Like the article alludes to however, I believe it would take an organised level of action across the country, a cross section of premier league supporters, and football supporters in general, throughout the leagues, in order to cajole the authorities into even looking at this issue.

Could you imagine United fans joining in any kind of fashion with ours though? Anyone mentioning this as an option in relation the ownership issues was immediately jumped on, which gives you a good idea of the feasibility in real terms. We need to look beyond club rivalries at the bigger picture however, at the fact that we share one thing in common: Our die hard passion for our clubs. OUR clubs. The same clubs that we are being priced out of. We are all in the same position to an extent, throughout the football pyramid and it needs addressing.

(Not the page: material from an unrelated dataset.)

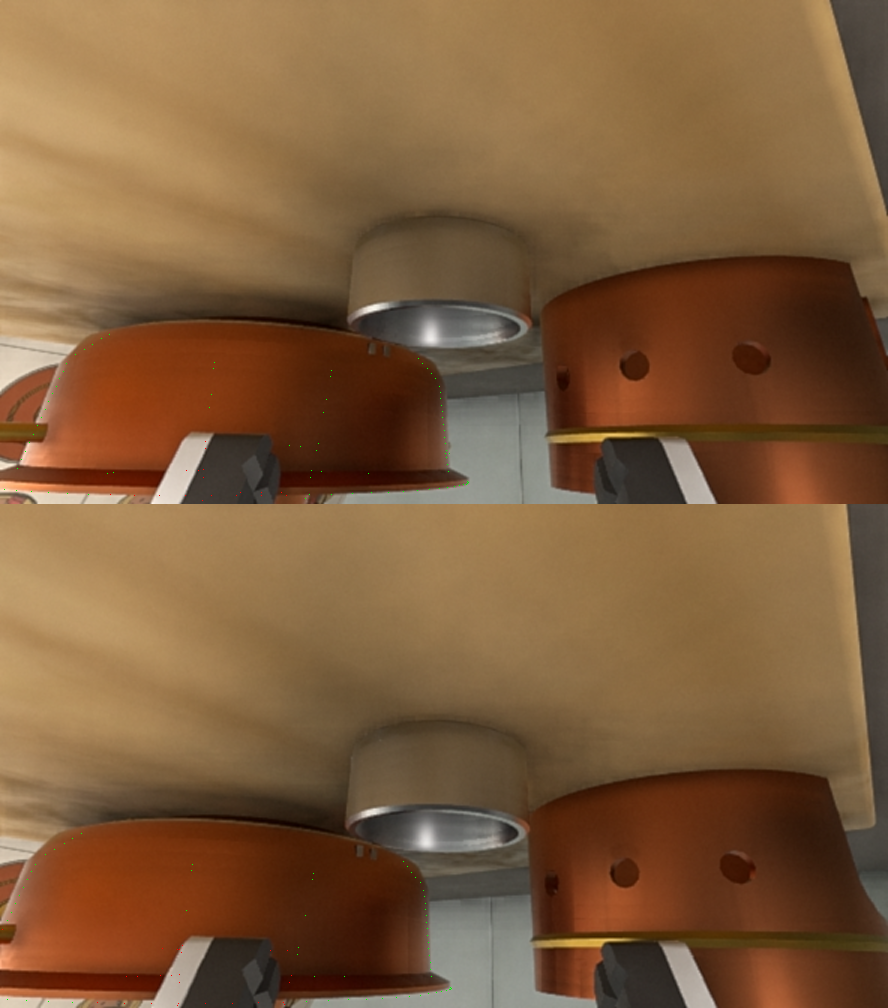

"There will always be someone else who will take your ticket".

Thats what we hear whenever anyone mentions an intention to give up their ticket. Sadly, especially for clubs like ours, that is true. For many clubs though, its not. I watched the Sheffield United v QPR game in Saturday and there were an awful lot of empty seats. £25 per ticket there. Over twice the comparable cost of a top flight ticket in the kop according to this article. Its £20 per ticket on average at Peterbrough. In League 1.

I for one would happily side with supporters of any other club that was willing to stand up and speak on behalf of this countries football supporters. The same supporters that are continually ignored and downright exploited.

Great article as well. Summed up many of my feelings very well.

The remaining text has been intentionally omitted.